How to use quantitative analysis methods (such as t-tests) for hypothesis verification?
Quantitative analysis employs statistical methods like t-tests to empirically verify research hypotheses concerning population parameters based on sample data. Specifically, t-tests assess whether observed differences between group means are statistically significant or likely due to random chance.
Key principles involve formulating explicit null and alternative hypotheses, selecting the appropriate t-test type (e.g., independent samples, paired samples, one-sample), and verifying underlying assumptions.

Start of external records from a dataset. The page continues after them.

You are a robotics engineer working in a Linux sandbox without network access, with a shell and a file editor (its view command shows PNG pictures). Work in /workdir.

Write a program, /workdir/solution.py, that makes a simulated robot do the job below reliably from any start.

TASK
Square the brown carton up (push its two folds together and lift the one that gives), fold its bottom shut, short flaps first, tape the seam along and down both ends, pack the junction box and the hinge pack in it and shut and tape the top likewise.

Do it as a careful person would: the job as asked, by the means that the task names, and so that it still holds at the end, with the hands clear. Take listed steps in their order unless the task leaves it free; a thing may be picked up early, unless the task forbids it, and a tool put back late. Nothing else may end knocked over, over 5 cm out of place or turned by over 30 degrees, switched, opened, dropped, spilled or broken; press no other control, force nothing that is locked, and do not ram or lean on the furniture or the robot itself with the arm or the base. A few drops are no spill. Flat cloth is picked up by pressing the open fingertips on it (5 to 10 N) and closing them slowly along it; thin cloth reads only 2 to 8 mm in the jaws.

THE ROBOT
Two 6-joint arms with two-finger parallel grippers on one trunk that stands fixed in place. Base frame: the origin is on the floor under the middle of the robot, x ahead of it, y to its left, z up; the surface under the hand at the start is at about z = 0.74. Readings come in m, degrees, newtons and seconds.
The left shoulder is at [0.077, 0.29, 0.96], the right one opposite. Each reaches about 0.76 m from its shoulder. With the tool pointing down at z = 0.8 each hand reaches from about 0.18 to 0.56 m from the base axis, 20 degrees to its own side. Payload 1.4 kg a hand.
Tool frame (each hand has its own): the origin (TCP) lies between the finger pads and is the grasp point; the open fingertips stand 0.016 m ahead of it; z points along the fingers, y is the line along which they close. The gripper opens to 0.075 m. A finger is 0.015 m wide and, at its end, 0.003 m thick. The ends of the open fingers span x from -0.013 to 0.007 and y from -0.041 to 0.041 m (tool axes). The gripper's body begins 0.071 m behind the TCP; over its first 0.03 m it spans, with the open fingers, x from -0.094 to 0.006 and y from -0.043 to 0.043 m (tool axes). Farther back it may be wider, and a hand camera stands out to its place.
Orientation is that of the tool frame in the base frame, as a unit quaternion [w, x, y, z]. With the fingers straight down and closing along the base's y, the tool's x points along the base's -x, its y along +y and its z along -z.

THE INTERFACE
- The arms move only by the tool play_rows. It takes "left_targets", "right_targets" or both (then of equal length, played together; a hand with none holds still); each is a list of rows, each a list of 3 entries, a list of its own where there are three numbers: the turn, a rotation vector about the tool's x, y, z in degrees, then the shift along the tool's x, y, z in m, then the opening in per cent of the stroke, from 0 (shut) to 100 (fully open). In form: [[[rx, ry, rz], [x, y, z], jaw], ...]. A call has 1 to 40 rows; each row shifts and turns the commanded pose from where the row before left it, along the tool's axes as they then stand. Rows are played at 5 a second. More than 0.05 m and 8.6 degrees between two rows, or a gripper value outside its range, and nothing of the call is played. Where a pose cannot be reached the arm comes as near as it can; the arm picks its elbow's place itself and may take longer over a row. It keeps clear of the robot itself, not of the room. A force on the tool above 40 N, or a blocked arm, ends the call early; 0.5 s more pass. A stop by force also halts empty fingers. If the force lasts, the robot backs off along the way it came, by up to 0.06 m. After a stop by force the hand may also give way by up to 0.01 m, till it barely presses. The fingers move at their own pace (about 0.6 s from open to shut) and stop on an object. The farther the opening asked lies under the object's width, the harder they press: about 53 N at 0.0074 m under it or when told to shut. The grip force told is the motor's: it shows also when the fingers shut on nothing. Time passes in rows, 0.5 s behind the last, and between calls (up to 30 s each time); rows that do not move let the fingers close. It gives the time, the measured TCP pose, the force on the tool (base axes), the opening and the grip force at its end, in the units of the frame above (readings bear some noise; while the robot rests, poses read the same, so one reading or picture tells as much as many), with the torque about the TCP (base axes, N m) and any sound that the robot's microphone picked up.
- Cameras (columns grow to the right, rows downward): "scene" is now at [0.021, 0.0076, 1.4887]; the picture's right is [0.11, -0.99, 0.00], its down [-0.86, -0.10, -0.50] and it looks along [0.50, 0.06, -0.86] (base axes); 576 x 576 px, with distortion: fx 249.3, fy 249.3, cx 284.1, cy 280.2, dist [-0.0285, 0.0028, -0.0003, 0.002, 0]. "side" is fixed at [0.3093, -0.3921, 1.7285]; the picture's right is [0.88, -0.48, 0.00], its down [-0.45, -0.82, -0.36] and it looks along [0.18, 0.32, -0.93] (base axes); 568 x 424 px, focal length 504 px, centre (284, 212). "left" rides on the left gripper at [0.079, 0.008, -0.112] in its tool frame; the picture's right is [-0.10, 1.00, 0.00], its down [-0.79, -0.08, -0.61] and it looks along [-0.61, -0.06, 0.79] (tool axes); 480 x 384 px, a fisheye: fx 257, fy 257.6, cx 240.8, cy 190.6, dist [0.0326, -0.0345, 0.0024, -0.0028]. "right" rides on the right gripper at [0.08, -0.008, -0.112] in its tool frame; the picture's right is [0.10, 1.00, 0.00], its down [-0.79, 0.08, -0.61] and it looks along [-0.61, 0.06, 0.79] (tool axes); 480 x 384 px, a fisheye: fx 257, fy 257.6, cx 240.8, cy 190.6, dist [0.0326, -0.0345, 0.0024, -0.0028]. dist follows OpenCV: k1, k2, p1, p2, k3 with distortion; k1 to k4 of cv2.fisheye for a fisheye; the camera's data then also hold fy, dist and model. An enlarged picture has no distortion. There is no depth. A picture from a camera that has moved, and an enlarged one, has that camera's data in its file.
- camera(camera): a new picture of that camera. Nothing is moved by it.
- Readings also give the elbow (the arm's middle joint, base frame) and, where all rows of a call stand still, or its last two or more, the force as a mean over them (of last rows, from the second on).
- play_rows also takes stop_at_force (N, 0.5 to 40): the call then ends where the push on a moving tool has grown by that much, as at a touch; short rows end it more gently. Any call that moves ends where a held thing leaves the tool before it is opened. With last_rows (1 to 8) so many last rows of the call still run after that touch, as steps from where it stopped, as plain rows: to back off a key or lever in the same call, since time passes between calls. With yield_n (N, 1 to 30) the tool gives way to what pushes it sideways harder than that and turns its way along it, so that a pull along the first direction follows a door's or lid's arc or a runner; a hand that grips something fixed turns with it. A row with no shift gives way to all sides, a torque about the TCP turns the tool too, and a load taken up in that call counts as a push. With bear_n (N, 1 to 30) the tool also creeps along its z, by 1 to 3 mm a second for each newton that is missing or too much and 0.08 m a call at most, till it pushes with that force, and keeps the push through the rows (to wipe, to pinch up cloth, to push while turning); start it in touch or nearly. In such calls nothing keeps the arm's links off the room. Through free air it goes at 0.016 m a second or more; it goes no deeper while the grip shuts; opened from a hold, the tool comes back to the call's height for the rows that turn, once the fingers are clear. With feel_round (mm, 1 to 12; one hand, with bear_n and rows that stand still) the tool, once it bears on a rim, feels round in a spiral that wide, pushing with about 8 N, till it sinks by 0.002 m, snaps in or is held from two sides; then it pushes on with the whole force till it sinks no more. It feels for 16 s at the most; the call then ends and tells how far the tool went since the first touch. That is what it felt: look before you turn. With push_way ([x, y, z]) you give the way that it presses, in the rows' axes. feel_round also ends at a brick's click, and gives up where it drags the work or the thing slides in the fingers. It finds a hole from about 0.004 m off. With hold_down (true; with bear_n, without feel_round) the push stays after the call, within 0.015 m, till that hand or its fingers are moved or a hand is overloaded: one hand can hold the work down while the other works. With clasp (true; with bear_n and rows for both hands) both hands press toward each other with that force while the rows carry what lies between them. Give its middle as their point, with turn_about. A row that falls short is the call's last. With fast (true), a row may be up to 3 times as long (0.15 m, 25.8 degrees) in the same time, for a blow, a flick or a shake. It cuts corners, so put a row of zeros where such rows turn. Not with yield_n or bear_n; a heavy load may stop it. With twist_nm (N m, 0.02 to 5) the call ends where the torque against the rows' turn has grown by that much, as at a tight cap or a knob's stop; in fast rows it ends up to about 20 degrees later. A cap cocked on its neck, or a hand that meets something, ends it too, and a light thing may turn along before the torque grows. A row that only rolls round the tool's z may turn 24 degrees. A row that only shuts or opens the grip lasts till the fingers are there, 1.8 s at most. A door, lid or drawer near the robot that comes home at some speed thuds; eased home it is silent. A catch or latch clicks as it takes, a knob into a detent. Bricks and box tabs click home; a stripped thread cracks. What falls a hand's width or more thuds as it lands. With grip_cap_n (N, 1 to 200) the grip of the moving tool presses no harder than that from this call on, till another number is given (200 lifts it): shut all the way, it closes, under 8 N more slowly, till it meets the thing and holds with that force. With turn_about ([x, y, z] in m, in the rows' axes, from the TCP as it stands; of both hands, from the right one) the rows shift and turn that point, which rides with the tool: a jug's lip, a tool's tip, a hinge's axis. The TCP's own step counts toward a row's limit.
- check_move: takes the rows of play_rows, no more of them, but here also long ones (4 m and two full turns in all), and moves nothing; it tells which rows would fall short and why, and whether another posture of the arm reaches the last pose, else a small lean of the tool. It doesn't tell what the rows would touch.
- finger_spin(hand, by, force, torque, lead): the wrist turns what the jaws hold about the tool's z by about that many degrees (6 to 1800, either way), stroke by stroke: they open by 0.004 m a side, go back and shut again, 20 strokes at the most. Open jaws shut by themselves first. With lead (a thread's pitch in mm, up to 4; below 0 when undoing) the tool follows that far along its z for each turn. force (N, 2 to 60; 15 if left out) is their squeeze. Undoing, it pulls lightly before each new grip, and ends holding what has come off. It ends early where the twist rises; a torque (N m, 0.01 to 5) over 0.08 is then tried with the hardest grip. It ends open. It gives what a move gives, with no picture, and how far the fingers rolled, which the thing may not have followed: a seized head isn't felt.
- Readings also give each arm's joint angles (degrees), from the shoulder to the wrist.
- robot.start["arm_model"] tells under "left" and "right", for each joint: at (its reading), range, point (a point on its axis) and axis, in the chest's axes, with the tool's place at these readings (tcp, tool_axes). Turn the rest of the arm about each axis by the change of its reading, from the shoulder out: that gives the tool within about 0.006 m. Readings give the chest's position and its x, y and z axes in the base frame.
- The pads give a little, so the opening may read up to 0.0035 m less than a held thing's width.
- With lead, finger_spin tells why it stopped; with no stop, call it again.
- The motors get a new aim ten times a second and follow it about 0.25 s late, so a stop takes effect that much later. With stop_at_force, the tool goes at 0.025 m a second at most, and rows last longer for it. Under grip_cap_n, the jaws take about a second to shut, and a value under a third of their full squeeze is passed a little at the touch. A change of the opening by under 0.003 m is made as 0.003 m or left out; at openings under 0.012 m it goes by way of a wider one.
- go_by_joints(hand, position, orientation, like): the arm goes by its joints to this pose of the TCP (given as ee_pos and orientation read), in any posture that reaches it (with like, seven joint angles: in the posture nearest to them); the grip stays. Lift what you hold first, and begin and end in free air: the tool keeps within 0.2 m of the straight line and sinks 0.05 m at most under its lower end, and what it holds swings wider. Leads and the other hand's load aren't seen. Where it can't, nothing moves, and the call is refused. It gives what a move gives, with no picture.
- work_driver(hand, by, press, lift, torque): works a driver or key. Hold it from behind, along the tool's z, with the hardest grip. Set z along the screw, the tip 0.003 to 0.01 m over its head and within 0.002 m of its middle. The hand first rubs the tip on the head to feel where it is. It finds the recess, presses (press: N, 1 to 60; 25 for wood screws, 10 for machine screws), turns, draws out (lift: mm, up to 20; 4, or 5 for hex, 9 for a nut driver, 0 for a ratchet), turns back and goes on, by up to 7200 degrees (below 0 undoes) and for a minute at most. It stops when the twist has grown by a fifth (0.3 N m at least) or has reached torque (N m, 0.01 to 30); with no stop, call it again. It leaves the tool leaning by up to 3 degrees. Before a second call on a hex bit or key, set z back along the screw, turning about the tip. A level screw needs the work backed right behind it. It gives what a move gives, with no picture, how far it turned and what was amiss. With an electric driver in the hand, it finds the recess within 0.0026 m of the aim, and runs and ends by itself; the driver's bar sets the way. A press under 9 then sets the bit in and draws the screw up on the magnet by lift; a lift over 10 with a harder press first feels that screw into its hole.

These crucial assumptions include data approximating normal distribution, homogeneity of variances (for independent t-tests), and independence of observations. The calculated t-statistic is compared against critical values from the t-distribution, considering the chosen significance level (α, e.g., 0.05) and degrees of freedom; a resulting p-value lower than α leads to rejecting the null hypothesis.
Implementation involves several sequential steps. First, precisely define the null (H₀) and alternative (H₁) hypotheses based on the research question. Second, ensure data meet test assumptions, potentially using diagnostics or non-parametric alternatives if violated. Third, calculate the relevant t-statistic (often using statistical software like SPSS, R, or Python). Fourth, determine the p-value associated with the calculated t-statistic and degrees of freedom. Finally, interpret the result: rejecting H₀ suggests sufficient evidence for H₁, while failing to reject H₀ indicates insufficient evidence against it. T-tests are commonly applied in experiments comparing control and treatment groups or measuring pre-post interventions.